A novel phosphoproteomic landscape evoked in response to type I interferon in the brain and in glial cells

Type I interferons (IFN-I) are key responders to central nervous system infection and injury. They mediate their effects primarily via transcriptional regulation of several hundred interferon-regulated genes. Using a mouse model for IFN-I-induced neurodegeneration, we identified widespread protein phosphorylation as a new mechanism by which IFN-I mediate their effects. Protein phosphorylation aligned with the clinical hallmarks and pathological outcome, including impaired development, motor dysfunction and seizures. In vitro experiments revealed extensive and rapid IFN-I-induced protein phosphorylation in microglia and astrocytes, the brain’s primary IFN-I-responding cells. Response to acute IFN-I stimulation was independent of gene expression and mediated by a small number of kinase families.

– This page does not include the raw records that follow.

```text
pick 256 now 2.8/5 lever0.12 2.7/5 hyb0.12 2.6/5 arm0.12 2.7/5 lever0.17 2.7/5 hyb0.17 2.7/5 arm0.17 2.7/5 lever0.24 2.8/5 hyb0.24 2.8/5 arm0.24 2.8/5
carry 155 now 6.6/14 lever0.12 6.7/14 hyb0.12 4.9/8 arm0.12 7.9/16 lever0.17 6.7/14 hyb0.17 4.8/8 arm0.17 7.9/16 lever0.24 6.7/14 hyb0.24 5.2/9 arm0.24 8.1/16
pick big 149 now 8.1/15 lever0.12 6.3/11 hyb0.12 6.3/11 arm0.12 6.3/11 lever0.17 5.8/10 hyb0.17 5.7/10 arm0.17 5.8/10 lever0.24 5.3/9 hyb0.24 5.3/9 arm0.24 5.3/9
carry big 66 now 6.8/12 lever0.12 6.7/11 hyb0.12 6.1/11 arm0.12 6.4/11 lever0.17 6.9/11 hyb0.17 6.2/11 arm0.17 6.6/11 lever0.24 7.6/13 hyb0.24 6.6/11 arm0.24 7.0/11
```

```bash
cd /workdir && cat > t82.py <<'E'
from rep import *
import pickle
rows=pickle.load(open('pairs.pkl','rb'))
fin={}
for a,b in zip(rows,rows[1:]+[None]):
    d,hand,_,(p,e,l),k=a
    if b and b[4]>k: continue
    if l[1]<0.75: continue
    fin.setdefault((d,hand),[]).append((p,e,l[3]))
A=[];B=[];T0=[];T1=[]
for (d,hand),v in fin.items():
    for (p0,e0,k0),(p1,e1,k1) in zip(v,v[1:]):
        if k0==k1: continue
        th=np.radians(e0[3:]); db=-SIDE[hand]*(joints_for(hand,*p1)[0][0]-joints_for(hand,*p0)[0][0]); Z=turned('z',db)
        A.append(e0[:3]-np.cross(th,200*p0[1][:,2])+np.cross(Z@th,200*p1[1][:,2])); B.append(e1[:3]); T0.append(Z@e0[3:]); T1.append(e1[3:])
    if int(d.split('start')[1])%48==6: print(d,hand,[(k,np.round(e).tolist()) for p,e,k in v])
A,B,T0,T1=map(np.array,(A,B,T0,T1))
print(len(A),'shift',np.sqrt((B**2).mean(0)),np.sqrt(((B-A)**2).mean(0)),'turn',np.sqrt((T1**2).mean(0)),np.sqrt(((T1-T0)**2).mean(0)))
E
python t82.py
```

The changes in the phosphoproteome affected a diverse range of cellular processes and functional analysis suggested that this response induced an immediate reactive state and prepared cells for subsequent transcriptional responses. Our studies reveal a hitherto unappreciated role for changes in the protein phosphorylation landscape in cellular responses to IFN-I and thus provide insights for novel diagnostic and therapeutic strategies for neurological diseases caused by IFN-I.